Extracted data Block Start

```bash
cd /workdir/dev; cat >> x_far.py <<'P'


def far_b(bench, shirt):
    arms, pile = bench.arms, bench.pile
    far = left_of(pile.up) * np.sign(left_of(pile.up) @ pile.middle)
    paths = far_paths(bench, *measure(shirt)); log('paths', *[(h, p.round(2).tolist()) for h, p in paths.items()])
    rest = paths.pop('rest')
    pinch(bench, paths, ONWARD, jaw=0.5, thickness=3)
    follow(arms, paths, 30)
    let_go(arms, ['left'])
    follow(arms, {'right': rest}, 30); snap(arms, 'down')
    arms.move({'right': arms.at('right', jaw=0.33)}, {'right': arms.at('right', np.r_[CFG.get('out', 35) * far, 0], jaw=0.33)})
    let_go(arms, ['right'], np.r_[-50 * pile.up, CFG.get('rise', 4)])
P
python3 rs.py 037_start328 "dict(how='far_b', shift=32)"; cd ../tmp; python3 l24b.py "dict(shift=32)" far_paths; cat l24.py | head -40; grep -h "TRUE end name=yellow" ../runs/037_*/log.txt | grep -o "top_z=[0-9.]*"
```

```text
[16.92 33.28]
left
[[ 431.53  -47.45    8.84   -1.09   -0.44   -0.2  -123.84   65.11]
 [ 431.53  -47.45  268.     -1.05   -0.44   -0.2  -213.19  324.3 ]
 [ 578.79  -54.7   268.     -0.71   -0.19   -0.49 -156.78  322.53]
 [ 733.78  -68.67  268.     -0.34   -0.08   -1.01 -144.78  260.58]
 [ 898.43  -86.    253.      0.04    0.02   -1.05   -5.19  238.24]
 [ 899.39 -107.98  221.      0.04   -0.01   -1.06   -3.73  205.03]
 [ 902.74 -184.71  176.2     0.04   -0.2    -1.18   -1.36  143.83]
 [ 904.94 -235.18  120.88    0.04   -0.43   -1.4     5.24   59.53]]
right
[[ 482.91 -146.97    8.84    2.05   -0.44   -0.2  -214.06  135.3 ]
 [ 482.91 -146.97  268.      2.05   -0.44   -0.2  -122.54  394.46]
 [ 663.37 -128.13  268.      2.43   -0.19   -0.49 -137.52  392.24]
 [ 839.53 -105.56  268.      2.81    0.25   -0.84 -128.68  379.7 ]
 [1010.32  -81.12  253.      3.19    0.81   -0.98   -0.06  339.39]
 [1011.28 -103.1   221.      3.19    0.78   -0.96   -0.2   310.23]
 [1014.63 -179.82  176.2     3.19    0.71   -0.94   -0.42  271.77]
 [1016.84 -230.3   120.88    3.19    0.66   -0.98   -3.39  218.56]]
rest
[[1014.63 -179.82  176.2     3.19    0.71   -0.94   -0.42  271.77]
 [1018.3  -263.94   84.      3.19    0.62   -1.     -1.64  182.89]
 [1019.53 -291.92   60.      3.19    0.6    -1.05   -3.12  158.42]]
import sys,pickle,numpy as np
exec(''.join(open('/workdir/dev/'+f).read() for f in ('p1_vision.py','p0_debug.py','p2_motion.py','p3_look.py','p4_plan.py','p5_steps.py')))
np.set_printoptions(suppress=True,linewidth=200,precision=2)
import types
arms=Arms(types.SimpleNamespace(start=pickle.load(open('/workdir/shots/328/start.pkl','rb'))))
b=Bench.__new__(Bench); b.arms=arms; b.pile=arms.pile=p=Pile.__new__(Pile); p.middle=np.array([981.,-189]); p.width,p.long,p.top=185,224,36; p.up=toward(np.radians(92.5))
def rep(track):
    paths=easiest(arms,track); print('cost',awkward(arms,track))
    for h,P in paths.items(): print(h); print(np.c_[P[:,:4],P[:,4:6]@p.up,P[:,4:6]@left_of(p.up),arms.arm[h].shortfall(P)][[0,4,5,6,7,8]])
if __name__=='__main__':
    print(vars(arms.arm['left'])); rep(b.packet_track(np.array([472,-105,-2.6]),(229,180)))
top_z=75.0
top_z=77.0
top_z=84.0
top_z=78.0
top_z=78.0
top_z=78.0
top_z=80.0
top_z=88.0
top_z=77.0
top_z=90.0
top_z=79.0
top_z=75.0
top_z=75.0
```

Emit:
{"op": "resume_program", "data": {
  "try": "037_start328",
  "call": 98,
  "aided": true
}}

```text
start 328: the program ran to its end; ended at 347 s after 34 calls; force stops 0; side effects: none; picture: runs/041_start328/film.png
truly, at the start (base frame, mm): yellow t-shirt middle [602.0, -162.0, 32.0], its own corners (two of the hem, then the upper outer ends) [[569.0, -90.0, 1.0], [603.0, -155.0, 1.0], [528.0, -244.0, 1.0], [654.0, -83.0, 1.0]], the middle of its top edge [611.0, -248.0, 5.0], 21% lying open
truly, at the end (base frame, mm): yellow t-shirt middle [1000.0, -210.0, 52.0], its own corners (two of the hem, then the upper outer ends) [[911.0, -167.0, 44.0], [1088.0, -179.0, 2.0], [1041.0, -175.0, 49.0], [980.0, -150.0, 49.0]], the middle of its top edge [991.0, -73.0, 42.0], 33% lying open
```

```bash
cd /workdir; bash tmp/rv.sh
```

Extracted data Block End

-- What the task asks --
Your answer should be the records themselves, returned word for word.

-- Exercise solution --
```bash
cd /workdir/dev; cat >> x_far.py <<'P'


def far_b(bench, shirt):
    arms, pile = bench.arms, bench.pile
    far = left_of(pile.up) * np.sign(left_of(pile.up) @ pile.middle)
    paths = far_paths(bench, *measure(shirt)); log('paths', *[(h, p.round(2).tolist()) for h, p in paths.items()])
    rest = paths.pop('rest')
    pinch(bench, paths, ONWARD, jaw=0.5, thickness=3)
    follow(arms, paths, 30)
    let_go(arms, ['left'])
    follow(arms, {'right': rest}, 30); snap(arms, 'down')
    arms.move({'right': arms.at('right', jaw=0.33)}, {'right': arms.at('right', np.r_[CFG.get('out', 35) * far, 0], jaw=0.33)})
    let_go(arms, ['right'], np.r_[-50 * pile.up, CFG.get('rise', 4)])
P
python3 rs.py 037_start328 "dict(how='far_b', shift=32)"; cd ../tmp; python3 l24b.py "dict(shift=32)" far_paths; cat l24.py | head -40; grep -h "TRUE end name=yellow" ../runs/037_*/log.txt | grep -o "top_z=[0-9.]*"
```

```text
[16.92 33.28]
left
[[ 431.53  -47.45    8.84   -1.09   -0.44   -0.2  -123.84   65.11]
 [ 431.53  -47.45  268.     -1.05   -0.44   -0.2  -213.19  324.3 ]
 [ 578.79  -54.7   268.     -0.71   -0.19   -0.49 -156.78  322.53]
 [ 733.78  -68.67  268.     -0.34   -0.08   -1.01 -144.78  260.58]
 [ 898.43  -86.    253.      0.04    0.02   -1.05   -5.19  238.24]
 [ 899.39 -107.98  221.      0.04   -0.01   -1.06   -3.73  205.03]
 [ 902.74 -184.71  176.2     0.04   -0.2    -1.18   -1.36  143.83]
 [ 904.94 -235.18  120.88    0.04   -0.43   -1.4     5.24   59.53]]
right
[[ 482.91 -146.97    8.84    2.05   -0.44   -0.2  -214.06  135.3 ]
 [ 482.91 -146.97  268.      2.05   -0.44   -0.2  -122.54  394.46]
 [ 663.37 -128.13  268.      2.43   -0.19   -0.49 -137.52  392.24]
 [ 839.53 -105.56  268.      2.81    0.25   -0.84 -128.68  379.7 ]
 [1010.32  -81.12  253.      3.19    0.81   -0.98   -0.06  339.39]
 [1011.28 -103.1   221.      3.19    0.78   -0.96   -0.2   310.23]
 [1014.63 -179.82  176.2     3.19    0.71   -0.94   -0.42  271.77]
 [1016.84 -230.3   120.88    3.19    0.66   -0.98   -3.39  218.56]]
rest
[[1014.63 -179.82  176.2     3.19    0.71   -0.94   -0.42  271.77]
 [1018.3  -263.94   84.      3.19    0.62   -1.     -1.64  182.89]
 [1019.53 -291.92   60.      3.19    0.6    -1.05   -3.12  158.42]]
import sys,pickle,numpy as np
exec(''.join(open('/workdir/dev/'+f).read() for f in ('p1_vision.py','p0_debug.py','p2_motion.py','p3_look.py','p4_plan.py','p5_steps.py')))
np.set_printoptions(suppress=True,linewidth=200,precision=2)
import types
arms=Arms(types.SimpleNamespace(start=pickle.load(open('/workdir/shots/328/start.pkl','rb'))))
b=Bench.__new__(Bench); b.arms=arms; b.pile=arms.pile=p=Pile.__new__(Pile); p.middle=np.array([981.,-189]); p.width,p.long,p.top=185,224,36; p.up=toward(np.radians(92.5))
def rep(track):
    paths=easiest(arms,track); print('cost',awkward(arms,track))
    for h,P in paths.items(): print(h); print(np.c_[P[:,:4],P[:,4:6]@p.up,P[:,4:6]@left_of(p.up),arms.arm[h].shortfall(P)][[0,4,5,6,7,8]])
if __name__=='__main__':
    print(vars(arms.arm['left'])); rep(b.packet_track(np.array([472,-105,-2.6]),(229,180)))
top_z=75.0
top_z=77.0
top_z=84.0
top_z=78.0
top_z=78.0
top_z=78.0
top_z=80.0
top_z=88.0
top_z=77.0
top_z=90.0
top_z=79.0
top_z=75.0
top_z=75.0
```

Emit:
{"op": "resume_program", "data": {
  "try": "037_start328",
  "call": 98,
  "aided": true
}}

```text
start 328: the program ran to its end; ended at 347 s after 34 calls; force stops 0; side effects: none; picture: runs/041_start328/film.png
truly, at the start (base frame, mm): yellow t-shirt middle [602.0, -162.0, 32.0], its own corners (two of the hem, then the upper outer ends) [[569.0, -90.0, 1.0], [603.0, -155.0, 1.0], [528.0, -244.0, 1.0], [654.0, -83.0, 1.0]], the middle of its top edge [611.0, -248.0, 5.0], 21% lying open
truly, at the end (base frame, mm): yellow t-shirt middle [1000.0, -210.0, 52.0], its own corners (two of the hem, then the upper outer ends) [[911.0, -167.0, 44.0], [1088.0, -179.0, 2.0], [1041.0, -175.0, 49.0], [980.0, -150.0, 49.0]], the middle of its top edge [991.0, -73.0, 42.0], 33% lying open
```

```bash
cd /workdir; bash tmp/rv.sh
```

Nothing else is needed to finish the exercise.